- clock (n.1)
- late 14c., clokke, originally "clock with bells," probably from Middle Dutch clocke (Dutch klok) "a clock," from Old North French cloque (Old French cloke, Modern French cloche "a bell"), from Medieval Latin (7c.) clocca "bell," which is probably from Celtic (compare Old Irish clocc, Welsh cloch, Manx clagg "a bell") and spread by Irish missionaries (unless the Celtic words are from Latin); ultimately of imitative origin.

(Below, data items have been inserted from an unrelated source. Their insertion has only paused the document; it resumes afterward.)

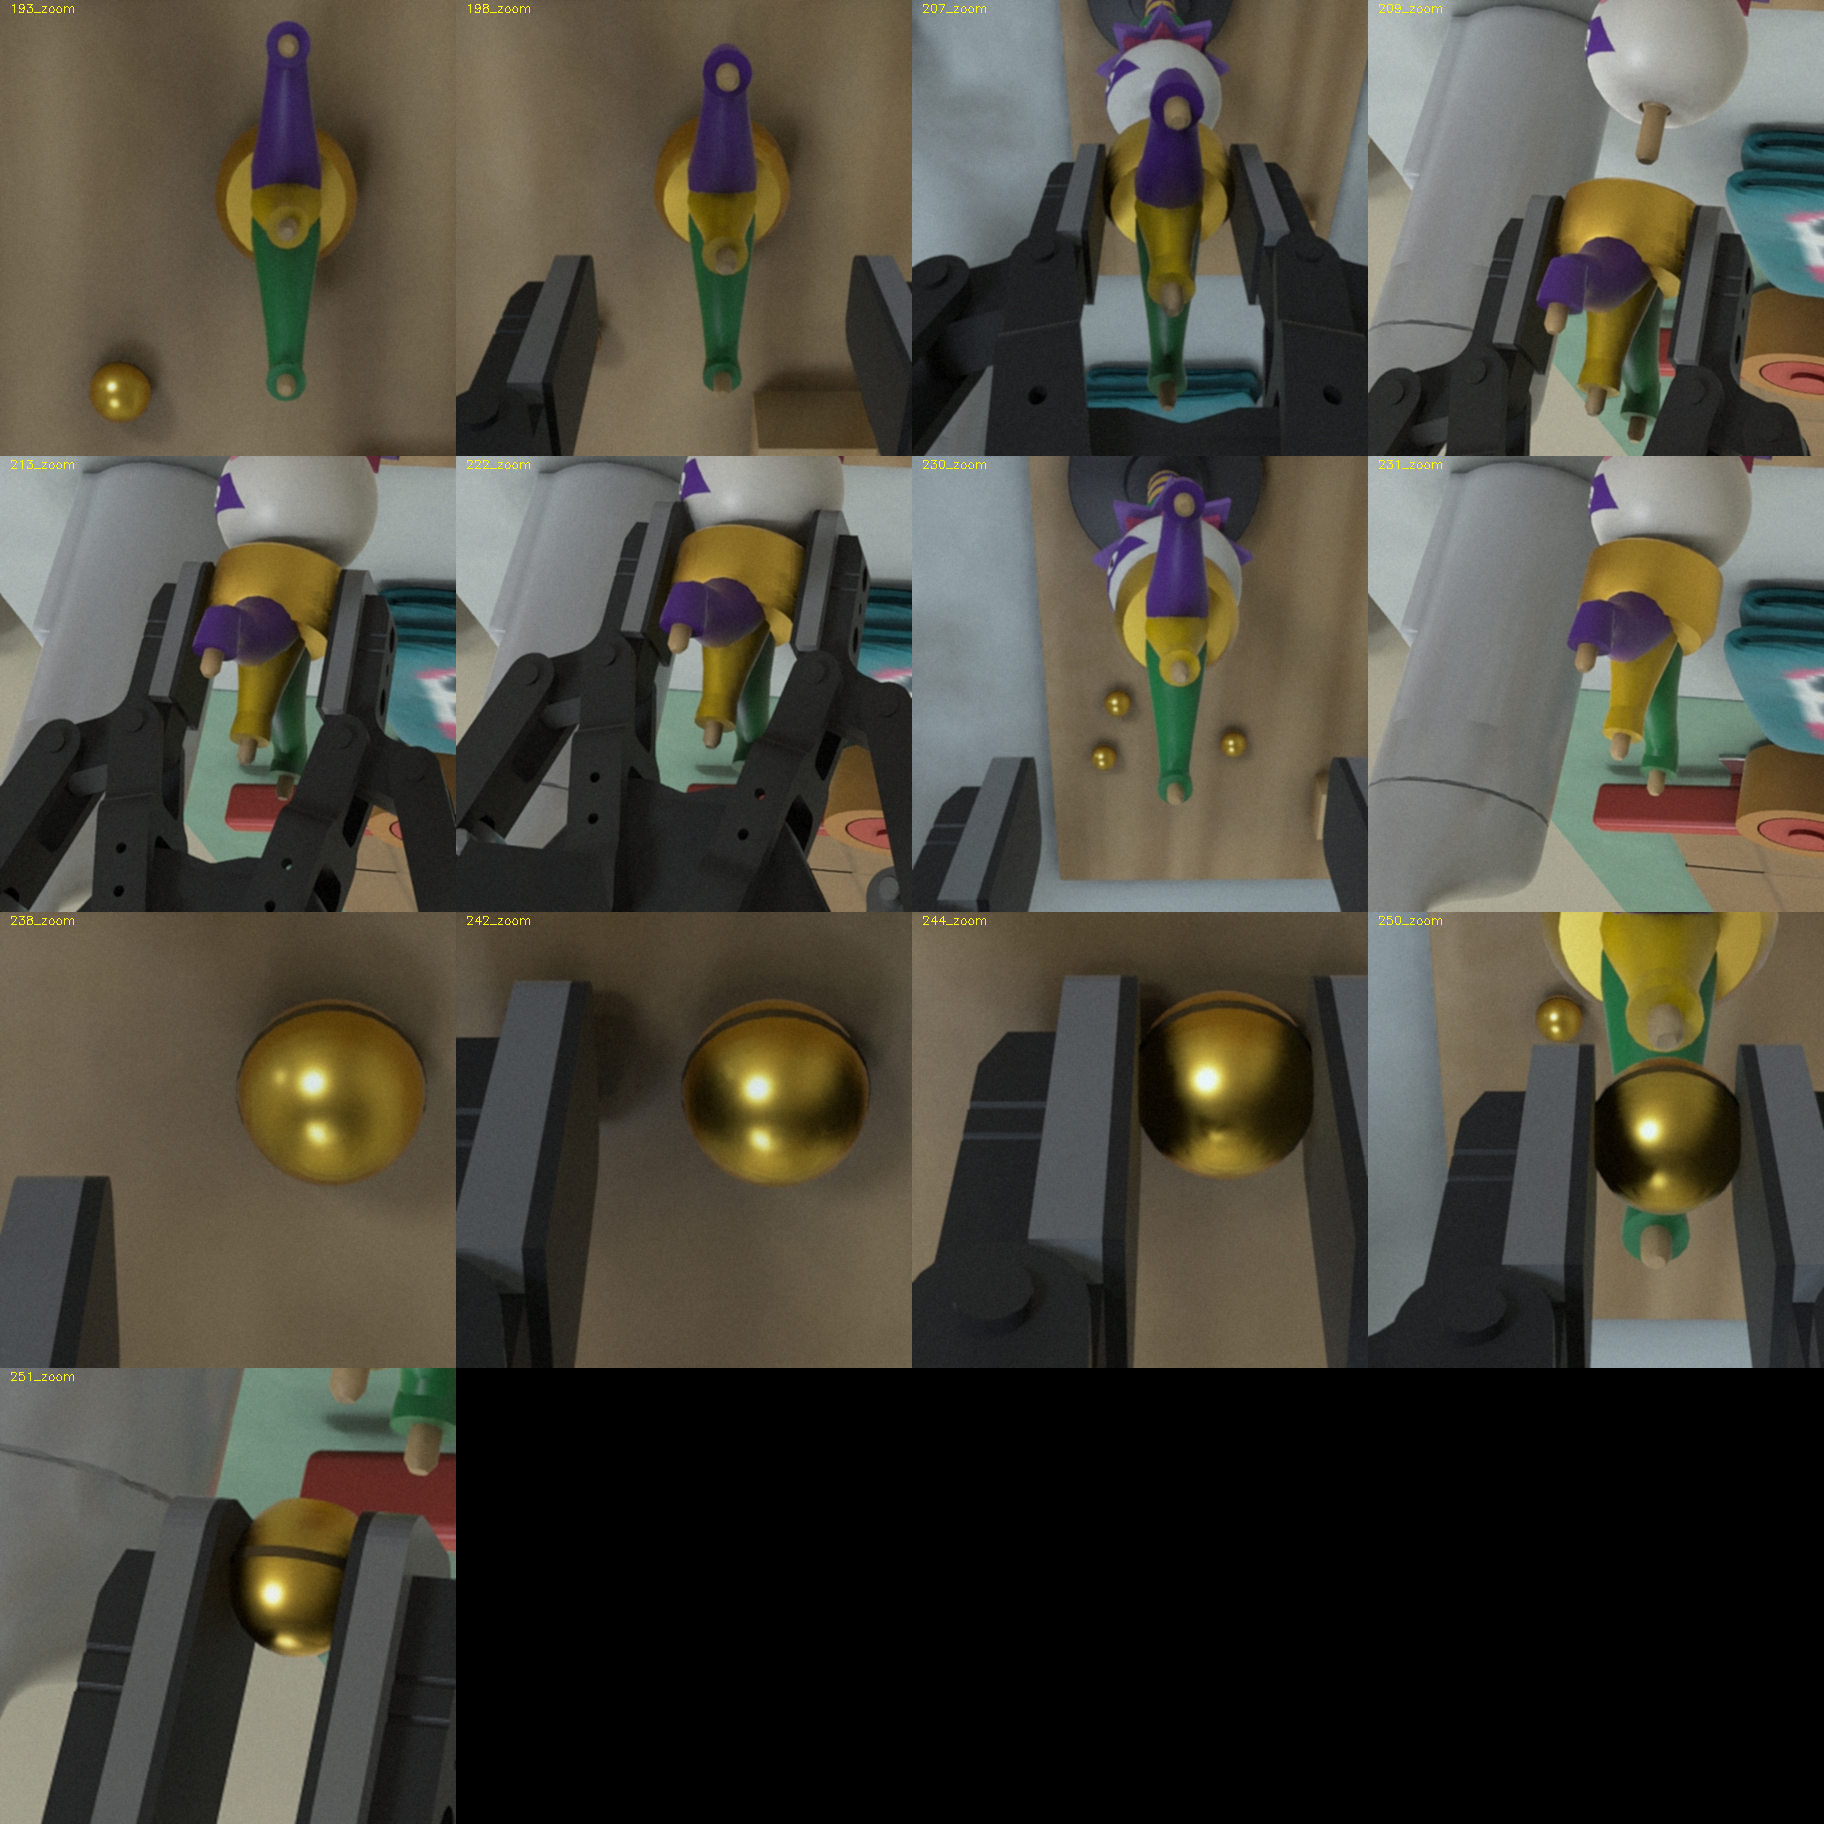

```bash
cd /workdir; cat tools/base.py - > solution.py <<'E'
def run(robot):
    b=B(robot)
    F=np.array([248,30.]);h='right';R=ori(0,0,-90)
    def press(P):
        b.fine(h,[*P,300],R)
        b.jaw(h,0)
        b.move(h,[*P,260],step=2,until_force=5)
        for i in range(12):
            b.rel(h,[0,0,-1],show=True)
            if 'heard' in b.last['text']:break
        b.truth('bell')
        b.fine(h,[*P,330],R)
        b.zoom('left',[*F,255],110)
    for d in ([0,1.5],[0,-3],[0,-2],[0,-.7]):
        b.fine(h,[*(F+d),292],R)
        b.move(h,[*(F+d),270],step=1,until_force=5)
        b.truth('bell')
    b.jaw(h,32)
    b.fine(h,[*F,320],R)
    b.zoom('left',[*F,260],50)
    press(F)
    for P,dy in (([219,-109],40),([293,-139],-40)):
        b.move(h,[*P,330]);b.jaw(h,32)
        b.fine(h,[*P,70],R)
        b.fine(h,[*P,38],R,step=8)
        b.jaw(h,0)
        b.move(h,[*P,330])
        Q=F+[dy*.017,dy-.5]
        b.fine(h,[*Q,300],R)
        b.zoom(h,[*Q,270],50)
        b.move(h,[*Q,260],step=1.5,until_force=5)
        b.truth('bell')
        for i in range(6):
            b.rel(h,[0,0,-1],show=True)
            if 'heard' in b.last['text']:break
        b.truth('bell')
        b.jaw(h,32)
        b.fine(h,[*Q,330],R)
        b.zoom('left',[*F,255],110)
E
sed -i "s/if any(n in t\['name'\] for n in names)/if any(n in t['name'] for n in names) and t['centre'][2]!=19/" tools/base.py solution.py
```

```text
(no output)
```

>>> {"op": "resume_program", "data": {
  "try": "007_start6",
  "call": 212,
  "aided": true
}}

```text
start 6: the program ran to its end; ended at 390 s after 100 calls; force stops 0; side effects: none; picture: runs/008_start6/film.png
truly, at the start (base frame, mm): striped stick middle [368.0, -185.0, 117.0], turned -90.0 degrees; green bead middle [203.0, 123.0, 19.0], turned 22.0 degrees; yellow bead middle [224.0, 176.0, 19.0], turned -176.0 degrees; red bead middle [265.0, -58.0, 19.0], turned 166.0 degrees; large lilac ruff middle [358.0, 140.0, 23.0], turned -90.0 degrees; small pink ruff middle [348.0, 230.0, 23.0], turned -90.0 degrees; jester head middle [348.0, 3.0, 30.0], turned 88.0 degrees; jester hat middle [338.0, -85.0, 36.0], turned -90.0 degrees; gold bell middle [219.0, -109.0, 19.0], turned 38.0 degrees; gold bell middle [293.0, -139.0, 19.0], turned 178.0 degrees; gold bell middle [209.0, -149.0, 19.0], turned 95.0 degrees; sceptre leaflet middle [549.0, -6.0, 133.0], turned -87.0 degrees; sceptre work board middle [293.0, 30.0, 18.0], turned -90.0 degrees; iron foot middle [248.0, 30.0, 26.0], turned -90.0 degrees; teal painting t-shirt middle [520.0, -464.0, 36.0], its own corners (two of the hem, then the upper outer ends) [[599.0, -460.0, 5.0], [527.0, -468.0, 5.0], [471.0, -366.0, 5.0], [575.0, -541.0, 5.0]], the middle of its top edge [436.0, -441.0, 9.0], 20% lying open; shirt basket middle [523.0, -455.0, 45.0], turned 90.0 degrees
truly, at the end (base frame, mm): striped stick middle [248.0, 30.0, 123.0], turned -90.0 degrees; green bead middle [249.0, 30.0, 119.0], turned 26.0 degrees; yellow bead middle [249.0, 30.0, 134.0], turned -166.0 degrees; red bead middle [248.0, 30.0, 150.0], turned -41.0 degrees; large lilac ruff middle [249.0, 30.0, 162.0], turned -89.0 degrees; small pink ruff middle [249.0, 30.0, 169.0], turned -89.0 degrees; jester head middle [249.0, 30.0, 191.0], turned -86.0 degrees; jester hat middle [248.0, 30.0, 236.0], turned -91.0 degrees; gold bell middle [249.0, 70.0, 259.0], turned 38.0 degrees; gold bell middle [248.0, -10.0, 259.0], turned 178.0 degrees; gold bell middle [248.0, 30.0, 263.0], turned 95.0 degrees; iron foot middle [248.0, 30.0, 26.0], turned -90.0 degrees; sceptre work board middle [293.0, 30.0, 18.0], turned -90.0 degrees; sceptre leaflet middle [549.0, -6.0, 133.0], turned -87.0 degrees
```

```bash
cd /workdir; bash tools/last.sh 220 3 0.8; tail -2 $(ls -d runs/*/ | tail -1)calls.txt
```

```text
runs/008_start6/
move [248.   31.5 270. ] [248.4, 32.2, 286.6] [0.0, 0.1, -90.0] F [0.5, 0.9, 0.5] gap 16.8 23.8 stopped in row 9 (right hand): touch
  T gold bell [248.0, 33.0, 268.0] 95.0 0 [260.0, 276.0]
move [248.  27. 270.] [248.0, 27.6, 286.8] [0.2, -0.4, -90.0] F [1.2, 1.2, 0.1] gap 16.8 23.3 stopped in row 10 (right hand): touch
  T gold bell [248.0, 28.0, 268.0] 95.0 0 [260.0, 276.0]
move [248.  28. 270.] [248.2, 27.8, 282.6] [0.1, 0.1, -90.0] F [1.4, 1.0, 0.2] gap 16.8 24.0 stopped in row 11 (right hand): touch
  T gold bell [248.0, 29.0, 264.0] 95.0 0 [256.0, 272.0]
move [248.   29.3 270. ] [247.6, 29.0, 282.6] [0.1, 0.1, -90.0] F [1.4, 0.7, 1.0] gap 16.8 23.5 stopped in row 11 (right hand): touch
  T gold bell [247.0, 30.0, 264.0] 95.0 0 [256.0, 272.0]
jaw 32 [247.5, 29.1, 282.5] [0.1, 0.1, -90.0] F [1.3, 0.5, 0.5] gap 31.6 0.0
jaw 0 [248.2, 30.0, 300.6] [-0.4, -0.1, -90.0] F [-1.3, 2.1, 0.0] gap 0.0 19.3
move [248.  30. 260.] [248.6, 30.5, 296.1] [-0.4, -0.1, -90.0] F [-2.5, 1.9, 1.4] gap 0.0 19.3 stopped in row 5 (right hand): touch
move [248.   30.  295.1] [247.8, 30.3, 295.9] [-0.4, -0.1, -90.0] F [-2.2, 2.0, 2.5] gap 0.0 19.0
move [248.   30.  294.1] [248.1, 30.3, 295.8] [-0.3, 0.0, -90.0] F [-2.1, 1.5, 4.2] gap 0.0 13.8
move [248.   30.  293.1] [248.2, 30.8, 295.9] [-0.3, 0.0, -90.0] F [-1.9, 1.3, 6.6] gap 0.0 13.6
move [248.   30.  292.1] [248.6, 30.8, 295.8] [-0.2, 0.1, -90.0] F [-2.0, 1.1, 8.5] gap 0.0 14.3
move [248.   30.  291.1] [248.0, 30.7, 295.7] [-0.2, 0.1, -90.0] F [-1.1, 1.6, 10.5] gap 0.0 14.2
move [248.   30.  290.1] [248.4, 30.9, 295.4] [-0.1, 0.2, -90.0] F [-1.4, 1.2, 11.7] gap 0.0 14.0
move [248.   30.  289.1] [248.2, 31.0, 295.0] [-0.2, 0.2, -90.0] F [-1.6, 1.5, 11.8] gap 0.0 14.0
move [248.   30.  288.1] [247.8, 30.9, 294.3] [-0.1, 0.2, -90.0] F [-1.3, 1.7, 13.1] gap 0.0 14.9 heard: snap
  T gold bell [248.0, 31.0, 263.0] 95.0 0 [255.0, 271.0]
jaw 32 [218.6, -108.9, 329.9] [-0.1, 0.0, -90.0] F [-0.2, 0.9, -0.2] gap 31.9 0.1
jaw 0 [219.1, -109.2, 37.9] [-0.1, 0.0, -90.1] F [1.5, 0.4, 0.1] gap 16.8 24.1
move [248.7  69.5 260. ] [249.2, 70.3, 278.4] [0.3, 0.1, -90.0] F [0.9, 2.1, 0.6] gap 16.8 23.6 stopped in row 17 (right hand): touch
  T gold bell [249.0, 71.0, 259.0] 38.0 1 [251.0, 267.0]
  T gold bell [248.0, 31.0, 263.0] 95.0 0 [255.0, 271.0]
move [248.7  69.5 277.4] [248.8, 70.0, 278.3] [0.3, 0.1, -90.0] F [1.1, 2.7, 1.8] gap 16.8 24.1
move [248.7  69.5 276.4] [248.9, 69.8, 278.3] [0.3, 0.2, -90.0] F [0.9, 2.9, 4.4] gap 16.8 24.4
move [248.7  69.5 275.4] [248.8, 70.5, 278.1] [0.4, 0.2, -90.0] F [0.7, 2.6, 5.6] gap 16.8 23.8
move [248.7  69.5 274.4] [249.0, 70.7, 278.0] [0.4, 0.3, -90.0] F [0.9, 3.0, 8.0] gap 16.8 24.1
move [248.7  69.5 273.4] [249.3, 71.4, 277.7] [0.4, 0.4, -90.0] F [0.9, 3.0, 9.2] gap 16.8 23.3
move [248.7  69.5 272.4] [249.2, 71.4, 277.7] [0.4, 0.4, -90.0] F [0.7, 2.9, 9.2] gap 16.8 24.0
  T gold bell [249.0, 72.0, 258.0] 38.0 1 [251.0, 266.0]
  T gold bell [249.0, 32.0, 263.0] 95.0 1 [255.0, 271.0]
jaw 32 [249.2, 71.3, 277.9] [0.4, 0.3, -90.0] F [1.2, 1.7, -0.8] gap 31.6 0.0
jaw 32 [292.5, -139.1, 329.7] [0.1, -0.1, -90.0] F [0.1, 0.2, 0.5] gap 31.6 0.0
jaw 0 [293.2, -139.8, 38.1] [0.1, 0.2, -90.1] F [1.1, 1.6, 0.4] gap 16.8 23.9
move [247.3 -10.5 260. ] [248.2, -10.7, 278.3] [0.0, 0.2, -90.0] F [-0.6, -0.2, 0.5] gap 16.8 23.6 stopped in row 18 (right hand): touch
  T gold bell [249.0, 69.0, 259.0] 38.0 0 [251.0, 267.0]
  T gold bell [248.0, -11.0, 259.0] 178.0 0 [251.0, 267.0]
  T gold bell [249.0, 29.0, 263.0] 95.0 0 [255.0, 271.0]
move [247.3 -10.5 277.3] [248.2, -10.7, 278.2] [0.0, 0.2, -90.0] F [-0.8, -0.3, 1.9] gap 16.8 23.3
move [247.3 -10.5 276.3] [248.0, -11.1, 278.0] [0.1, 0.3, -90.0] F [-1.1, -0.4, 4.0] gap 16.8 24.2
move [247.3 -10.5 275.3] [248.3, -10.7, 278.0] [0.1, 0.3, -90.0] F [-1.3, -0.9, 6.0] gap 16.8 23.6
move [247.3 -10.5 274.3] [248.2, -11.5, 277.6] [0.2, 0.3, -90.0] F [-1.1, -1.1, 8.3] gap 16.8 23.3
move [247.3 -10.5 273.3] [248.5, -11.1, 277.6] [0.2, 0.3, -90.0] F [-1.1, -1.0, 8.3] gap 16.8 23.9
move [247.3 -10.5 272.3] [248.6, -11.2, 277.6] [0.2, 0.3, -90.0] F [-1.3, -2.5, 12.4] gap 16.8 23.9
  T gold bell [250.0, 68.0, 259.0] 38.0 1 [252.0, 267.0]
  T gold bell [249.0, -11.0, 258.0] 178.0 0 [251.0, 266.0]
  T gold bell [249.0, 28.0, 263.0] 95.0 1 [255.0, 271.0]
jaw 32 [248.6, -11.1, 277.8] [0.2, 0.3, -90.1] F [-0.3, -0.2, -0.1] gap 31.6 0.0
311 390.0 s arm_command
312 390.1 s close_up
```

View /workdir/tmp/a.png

Replaced Old English dægmæl, from dæg "day" + mæl "measure, mark" (see meal (n.1)). The Latin word was horologium; the Greeks used a water-clock (klepsydra, literally "water thief"). Image of put (or set) the clock back "return to an earlier state or system" is from 1862. Round-the-clock (adj.) is from 1943, originally in reference to air raids. To have a face that would stop a clock "be very ugly" is from 1886. (Variations from c. 1890 include break a mirror, kill chickens.)
I remember I remember
That boarding house forlorn,
The little window where the smell
Of hash came in the morn.
I mind the broken looking-glass,
The mattress like a rock,
The servant-girl from County Clare,
Whose face would stop a clock.
[... etc.; "The Insurance Journal," Jan. 1886]
- clock (v.)
- "to time by the clock," 1883, from clock (n.1). The slang sense of "hit, sock" is 1941, originally Australian, probably from earlier slang clock (n.) "face" (1923). Related: Clocked; clocking.
- clock (n.2)
- "ornament pattern on a stocking," 1520s, probably identical with clock (n.1) in its older sense and meaning "bell-shaped ornament."